そう、全世界のエビバデが、目が点になりひっくり返って萌え悶え、長く語り継がれることになるキラーワード誕生の瞬間であった。

説明を受けて、

 「へ~! それを私いただけるんですか今日は」

と嬉しそうに瞳がきらきら光る。やっぱね、知らないことを知らないと言える、恥ずかしがらずに聞けるって素敵。あれだけ本を読んでいて知識も豊富なのに、わりと一般的なことを(中略)なアンバランスさ。羞恥や謙遜はいらない。素直さと好奇心があればいい。人間界の物事をお勉強中の妖精さん。もう魅力が全開で、画面から溢れ出てました。

やがて、タルトが運ばれてくる。ひとくち食べて、思い出したような表情。どうやら既知のものだったか。

 「こういうのケーキとして、知らないで食べてる可能性はありますね。」

これがタルトというカテゴリーのケーキであることは知らなかったが、食べたことはあったかもしれない、ということらしい。

そりゃあ、そうだと思いますよ。
21世紀のこの東京でこの年齢まで生きてたらね、どこかで出会ってます。好奇心旺盛で、目に入るものに興味を持って、身辺のいろいろなことに気づいているはずだし、季節を移ろう風や空を巧みに歌詞にしてきた人だもの。記憶力もいいんだもの。

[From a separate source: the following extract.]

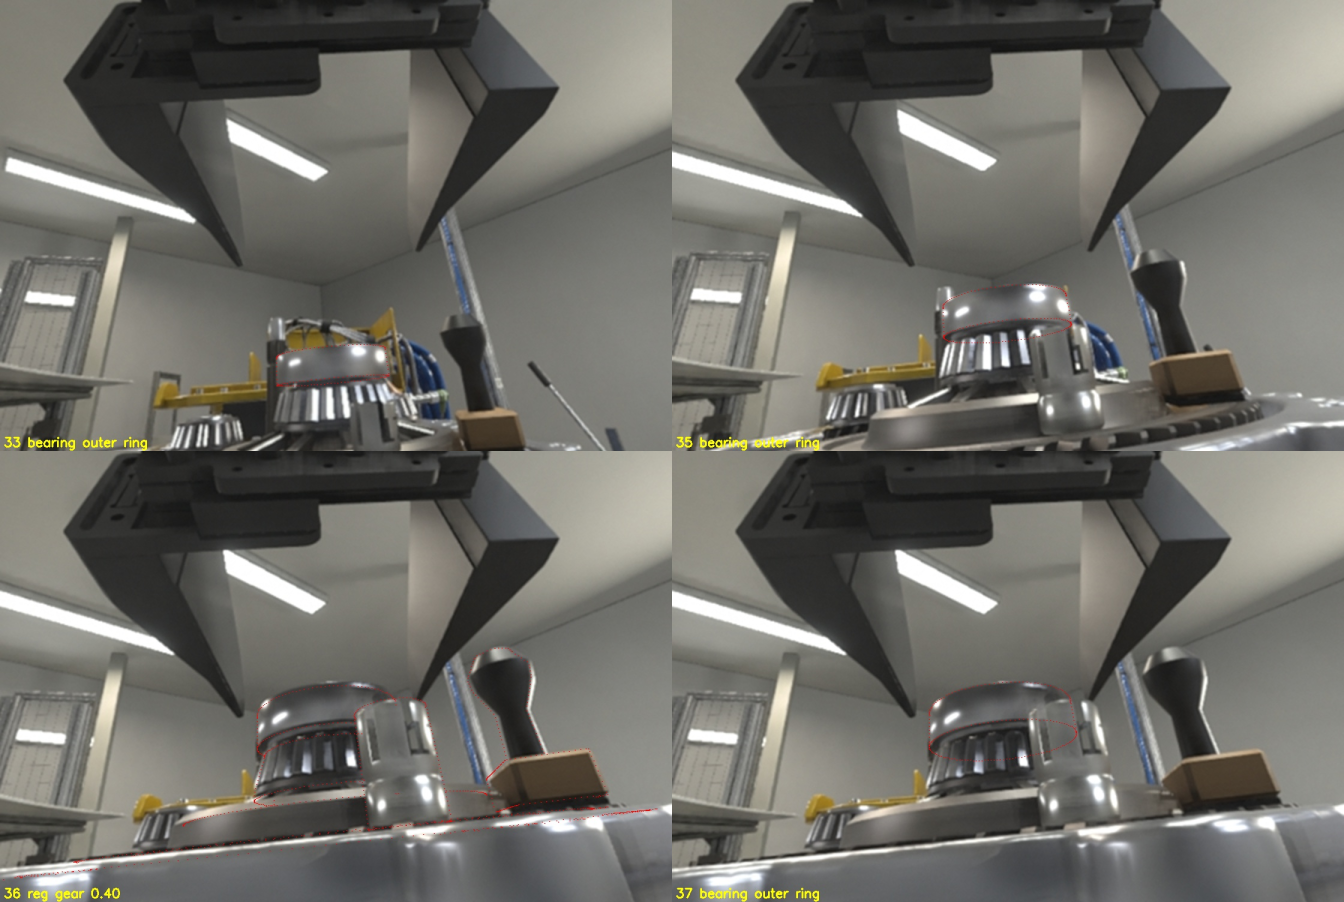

この言葉に、私はこのひとの頭脳の使い方を垣間見た気がしたんだ。
「ああ、タルトってこれのことですか。知ってました。食べたことありました。」とは言わないのだ。おいそれと結論は出さない、この感じ。ものすごく好きなのです。

そして結論を出さない代わりに、深追いもしない。
何かに出くわしたとき、いちいち考えない。
これは自分の知っているものか、名前は何か――。
記憶の森に分け入って探しに行ったりはしない。
そういうことに労力を使わないのだ。その作業をすることで、ほんの少しかもしれないが、脳のリソースを使用する。脳内CPUを動かしメモリーを使う。その労力を節約しているわけではなくて、おそらくは使わないことが自然なんだろう。その分を何か他のことに使っているんだろう。あるいは、自分にとって必要な情報かどうかを瞬時に本能的に判断して、必要ないとした物事に関しては感度センサーを切ってしまうのかもしれない。鋭敏なアンテナをあらゆる方向に張り巡らせていては、すぐに消耗してしまうから。

だから結局、タルトを知っていたのか知らなかったのかは謎のままだし、はたまたこれを機に正確に覚えてもらえたかも謎のままだが、私なぞは、彼が発した言葉だと思うと愛おしくてたまらなくなり、タルトに妙な愛着を持つようになってしまった。あなたはどうですか?